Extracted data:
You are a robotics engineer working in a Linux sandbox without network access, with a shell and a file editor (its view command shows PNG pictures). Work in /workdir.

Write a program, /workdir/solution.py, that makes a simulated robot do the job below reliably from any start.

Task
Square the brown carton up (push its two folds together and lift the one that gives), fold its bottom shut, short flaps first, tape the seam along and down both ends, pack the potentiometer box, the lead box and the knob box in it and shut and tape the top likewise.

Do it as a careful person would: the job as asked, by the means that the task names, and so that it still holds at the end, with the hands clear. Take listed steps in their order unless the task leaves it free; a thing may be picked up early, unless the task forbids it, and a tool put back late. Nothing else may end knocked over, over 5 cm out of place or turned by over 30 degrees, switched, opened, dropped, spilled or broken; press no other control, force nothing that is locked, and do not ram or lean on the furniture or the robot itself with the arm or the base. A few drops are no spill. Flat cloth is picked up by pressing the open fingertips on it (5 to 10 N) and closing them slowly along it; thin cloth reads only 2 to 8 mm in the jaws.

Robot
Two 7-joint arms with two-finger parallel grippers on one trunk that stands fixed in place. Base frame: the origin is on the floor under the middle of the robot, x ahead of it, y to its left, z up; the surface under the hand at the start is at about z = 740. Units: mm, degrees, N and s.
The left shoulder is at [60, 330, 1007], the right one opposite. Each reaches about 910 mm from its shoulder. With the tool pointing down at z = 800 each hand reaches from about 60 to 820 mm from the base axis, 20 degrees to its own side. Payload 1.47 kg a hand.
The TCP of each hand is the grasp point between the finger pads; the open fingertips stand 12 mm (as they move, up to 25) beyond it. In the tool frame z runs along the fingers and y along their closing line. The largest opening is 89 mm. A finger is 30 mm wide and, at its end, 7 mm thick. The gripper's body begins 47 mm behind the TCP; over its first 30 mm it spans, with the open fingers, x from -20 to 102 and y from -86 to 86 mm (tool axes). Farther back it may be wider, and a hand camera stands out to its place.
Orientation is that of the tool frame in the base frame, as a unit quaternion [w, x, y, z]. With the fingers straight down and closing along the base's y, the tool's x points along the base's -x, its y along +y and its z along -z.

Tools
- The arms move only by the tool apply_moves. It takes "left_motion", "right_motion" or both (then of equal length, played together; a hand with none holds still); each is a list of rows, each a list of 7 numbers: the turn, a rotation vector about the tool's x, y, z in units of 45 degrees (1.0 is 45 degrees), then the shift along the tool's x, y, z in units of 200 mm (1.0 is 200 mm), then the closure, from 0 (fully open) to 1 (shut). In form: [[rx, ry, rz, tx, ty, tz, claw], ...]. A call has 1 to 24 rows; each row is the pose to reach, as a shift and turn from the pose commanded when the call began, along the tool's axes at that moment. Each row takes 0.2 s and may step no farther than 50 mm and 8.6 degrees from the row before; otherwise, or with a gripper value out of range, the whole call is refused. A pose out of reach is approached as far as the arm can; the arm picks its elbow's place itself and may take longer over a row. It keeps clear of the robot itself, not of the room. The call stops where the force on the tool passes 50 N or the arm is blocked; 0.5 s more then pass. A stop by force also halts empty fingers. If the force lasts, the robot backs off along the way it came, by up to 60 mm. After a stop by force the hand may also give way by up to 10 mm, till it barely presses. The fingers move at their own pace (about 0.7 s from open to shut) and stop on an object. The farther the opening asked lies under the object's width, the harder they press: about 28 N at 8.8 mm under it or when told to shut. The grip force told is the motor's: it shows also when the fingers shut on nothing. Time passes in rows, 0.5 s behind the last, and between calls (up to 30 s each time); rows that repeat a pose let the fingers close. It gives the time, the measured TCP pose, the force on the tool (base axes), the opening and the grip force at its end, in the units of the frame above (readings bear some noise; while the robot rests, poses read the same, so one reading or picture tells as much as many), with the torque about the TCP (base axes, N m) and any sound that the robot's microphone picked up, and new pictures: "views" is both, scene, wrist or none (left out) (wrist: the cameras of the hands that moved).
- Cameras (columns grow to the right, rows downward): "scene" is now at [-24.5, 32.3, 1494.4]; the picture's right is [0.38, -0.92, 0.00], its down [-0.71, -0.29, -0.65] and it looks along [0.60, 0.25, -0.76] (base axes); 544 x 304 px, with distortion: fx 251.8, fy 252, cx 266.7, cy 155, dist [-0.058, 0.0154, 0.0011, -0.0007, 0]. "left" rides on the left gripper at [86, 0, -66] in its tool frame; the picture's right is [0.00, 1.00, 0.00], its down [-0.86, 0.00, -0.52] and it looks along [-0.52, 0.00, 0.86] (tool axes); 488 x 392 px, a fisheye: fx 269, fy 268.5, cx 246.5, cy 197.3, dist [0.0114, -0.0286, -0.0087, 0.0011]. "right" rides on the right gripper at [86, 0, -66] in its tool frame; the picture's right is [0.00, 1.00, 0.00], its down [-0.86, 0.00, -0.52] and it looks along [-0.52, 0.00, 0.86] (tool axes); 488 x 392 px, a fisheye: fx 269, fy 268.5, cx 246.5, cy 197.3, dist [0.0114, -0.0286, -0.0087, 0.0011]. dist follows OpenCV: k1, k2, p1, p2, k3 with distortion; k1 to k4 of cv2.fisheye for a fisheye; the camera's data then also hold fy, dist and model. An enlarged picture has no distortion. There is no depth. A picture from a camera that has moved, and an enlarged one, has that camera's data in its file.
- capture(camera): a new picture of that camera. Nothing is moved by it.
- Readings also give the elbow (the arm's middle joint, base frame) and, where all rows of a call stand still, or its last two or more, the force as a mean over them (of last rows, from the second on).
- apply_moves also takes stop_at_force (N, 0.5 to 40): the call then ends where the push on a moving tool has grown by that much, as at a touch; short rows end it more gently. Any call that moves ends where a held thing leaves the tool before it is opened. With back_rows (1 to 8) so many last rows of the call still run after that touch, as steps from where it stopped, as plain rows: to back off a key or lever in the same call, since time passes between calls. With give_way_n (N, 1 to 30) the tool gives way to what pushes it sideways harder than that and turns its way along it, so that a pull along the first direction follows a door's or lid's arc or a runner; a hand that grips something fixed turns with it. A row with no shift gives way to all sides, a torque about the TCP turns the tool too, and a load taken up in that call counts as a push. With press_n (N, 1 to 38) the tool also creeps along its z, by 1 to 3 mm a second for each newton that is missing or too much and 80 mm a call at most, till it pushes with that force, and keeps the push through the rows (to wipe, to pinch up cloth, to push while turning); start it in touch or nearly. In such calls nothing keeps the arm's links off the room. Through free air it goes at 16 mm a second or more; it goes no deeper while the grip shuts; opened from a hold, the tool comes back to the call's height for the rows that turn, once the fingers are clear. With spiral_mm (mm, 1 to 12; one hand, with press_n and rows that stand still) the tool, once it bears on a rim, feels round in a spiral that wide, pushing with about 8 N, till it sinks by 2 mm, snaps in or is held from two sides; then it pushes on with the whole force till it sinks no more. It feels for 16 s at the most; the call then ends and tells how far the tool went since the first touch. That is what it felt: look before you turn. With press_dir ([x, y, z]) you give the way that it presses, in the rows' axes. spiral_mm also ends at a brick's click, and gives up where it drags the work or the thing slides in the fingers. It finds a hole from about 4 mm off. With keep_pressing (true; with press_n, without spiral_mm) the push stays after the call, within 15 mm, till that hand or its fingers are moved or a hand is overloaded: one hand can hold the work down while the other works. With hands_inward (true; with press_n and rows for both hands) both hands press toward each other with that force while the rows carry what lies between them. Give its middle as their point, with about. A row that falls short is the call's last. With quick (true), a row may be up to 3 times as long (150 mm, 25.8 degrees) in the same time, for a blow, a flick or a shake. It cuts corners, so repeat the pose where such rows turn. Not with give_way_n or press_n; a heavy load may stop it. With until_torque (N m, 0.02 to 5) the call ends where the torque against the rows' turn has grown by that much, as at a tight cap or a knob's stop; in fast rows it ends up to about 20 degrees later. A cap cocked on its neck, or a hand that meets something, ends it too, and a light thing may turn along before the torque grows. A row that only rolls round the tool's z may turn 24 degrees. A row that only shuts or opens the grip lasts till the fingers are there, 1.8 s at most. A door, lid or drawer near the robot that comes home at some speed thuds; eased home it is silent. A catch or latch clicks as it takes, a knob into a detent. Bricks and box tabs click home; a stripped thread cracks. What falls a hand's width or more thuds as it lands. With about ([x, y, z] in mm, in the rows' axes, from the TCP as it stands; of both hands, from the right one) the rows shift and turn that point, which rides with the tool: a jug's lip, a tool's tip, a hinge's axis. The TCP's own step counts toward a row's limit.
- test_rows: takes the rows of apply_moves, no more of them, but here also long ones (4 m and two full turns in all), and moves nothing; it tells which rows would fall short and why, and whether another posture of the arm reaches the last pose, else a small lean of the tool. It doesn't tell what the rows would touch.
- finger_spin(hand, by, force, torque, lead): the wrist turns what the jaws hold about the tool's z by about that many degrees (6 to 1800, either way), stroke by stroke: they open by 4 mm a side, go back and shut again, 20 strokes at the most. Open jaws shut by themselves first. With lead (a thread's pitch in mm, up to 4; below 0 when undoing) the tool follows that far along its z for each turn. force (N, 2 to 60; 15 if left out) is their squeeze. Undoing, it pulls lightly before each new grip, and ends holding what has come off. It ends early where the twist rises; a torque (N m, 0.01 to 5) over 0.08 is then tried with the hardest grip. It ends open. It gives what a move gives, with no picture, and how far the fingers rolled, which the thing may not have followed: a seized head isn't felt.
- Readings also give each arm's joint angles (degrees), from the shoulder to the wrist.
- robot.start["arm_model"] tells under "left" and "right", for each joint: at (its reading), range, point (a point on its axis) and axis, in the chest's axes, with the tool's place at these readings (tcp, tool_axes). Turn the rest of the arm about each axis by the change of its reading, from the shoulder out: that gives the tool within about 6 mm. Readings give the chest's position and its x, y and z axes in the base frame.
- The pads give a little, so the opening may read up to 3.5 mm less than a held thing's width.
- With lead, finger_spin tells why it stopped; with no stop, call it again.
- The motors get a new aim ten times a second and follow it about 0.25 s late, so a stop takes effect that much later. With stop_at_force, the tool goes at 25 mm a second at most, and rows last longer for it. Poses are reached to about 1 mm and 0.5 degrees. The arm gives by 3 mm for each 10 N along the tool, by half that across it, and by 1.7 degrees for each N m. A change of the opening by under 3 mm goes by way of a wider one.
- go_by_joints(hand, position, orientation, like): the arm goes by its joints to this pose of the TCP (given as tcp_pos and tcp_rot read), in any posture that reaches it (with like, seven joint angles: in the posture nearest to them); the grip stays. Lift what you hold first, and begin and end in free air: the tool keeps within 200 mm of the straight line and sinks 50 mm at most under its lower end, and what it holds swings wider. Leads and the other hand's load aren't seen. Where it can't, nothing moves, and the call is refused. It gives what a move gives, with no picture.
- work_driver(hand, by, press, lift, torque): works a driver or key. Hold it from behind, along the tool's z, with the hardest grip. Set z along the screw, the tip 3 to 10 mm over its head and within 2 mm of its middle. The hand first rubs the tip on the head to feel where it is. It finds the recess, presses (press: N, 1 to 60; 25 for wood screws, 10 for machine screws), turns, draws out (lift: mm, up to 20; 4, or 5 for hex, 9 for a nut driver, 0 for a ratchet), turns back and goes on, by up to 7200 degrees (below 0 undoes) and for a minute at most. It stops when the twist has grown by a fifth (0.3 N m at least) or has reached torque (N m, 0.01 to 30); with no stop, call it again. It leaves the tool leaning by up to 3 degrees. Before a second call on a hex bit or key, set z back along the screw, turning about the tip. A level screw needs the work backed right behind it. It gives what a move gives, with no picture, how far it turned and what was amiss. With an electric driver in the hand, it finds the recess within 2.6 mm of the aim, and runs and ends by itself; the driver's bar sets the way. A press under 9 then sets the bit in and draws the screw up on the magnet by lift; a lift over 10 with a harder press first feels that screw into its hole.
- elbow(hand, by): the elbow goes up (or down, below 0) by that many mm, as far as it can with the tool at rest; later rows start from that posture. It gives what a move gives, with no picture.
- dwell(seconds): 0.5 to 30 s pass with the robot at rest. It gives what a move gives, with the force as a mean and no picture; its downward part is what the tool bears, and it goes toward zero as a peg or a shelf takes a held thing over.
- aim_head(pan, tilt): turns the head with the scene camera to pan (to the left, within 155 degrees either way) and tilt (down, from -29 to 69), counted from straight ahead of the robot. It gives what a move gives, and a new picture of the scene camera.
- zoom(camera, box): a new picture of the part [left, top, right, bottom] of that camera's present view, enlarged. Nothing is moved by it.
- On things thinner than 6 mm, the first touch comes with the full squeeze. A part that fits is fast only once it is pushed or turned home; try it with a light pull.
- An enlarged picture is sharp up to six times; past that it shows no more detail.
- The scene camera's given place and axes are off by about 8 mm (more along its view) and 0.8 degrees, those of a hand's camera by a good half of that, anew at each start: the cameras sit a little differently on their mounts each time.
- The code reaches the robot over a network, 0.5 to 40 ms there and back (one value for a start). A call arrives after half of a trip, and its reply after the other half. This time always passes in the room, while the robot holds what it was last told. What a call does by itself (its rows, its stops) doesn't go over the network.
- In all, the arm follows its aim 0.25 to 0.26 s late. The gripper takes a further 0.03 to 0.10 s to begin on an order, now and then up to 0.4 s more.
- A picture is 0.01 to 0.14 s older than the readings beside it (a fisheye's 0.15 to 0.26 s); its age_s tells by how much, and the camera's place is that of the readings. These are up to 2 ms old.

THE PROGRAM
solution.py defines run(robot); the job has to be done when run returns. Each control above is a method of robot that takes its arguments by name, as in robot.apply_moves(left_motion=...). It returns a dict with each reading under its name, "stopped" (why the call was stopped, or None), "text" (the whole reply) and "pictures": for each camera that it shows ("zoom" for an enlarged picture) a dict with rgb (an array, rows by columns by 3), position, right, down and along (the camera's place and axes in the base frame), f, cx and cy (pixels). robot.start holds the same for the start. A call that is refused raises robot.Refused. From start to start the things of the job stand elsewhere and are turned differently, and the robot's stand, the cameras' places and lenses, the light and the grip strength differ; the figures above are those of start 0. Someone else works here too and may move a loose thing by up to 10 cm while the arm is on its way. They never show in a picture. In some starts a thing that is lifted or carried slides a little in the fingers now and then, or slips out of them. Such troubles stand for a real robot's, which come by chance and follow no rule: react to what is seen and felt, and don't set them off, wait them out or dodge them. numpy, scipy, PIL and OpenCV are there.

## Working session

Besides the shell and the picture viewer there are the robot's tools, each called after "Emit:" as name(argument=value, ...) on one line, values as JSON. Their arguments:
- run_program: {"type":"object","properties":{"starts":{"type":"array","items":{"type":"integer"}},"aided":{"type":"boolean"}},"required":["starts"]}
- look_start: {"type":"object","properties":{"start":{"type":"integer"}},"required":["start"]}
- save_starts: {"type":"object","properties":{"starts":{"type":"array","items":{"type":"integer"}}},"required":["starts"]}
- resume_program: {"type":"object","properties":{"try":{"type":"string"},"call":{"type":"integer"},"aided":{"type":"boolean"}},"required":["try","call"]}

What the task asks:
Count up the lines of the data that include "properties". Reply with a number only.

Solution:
4